Dépistage du cancer du sein réalisé ce matin. Fin provisoire de l’angoisse irraisonnée, raisonnable.

La réception du courrier d’invitation à ce dépistage, marqueur régulier de mon horloge vitale, me plonge invariablement dans mon catalogue cinématographique mental personnel. Les drames, les figures parentales disparues, en bonne place sur le rayonnage cérébral y côtoient les superproductions climatiques cataclysmiques, les futurs compromis. Je me passe en boucle le film du dépistage depuis plusieurs mois, je modifie les chutes en fonction de mes humeurs, RAS ou anomalie (plusieurs saisons annoncées). C’est grotesque et infantile mais l’angoisse, irrépressible, est mon amie de toujours. Sous le masque de dureté, d’impassibilité ou d’indifférence, c’est la tempête perpétuelle.

Soulagement, J’ai définitivement rangé les séries professionnelles qui encombraient monstrueusement mon petit cinéma. Les collègues, m’envoyant au bureau un(e) récalcitrant(e), ma caméra et mon muet effroi intérieur immortalisant instantanément l’infortuné(e) puni(e), écrasé(e) au bas des escaliers … Une récréation trop longue, ça tourne ! Un crâne lancé à toute vitesse contre un poteau, un doigt coupé dans l’entrebâillement d’une porte, des genoux ensanglantés … Les flux au portail, une grille restée ouverte par un parent retardataire, ça tourne ! Images d’agressions, d’intrusions … Un(e) absent(e) à l’environnement familial complexe, ça tourne ! Pourvu que l’impensable ne soit pas arrivé … Les voyages scolaires annuels, ça tourne ! Les noyades, les chutes, les accidents divers et variés, les égaré(e), … Ma participation à ces, par ailleurs, merveilleuses aventures pédagogiques et éducatives, économisait quelque peu ma funeste pellicule, comme si j’avais été dotée d’un pouvoir surnaturel qui aurait empêché, l’imprévisible de se produire. …

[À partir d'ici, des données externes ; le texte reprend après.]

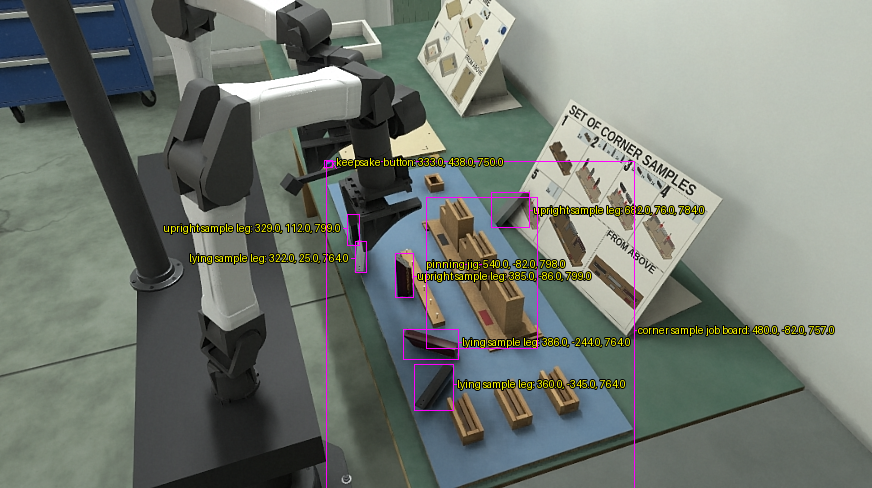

Dieu merci (sans Dieu, merci aussi), la réalité scolaire était bien plus belle que mes sempiternelles fictions, usantes et maladives.

La retraite a du bon, moins de films en rayon ! Je fréquente moins mon cinéma personnel. Je me cantonne aux actualités du monde et à mes séries familiale et intime. Pas mal de visionnages tout de même …

Ma fille sur la route, film …

Ma petite fille à cheval, film …

Mon petit fils au foot, film …

Le chien, non pas le chien …

Dépistage du cancer du sein, film …

Etc, film …

J’apprends, non sans stupeur, qu’aujourd’hui, la femme meurt moins du sein que du coeur. Victime contemporaine du tabagisme, une particularité jusqu’alors masculine. Ravages prévisibles de l’égalité homme/femme … J’ai bien une petite collection d’AVC dans ma filmographie mais les chutes y sont toujours rapides et radicales.

Je range, provisoirement apaisée, la bobine du jour dans mon rayonnage mental et vais faire le tour de mon jardinet.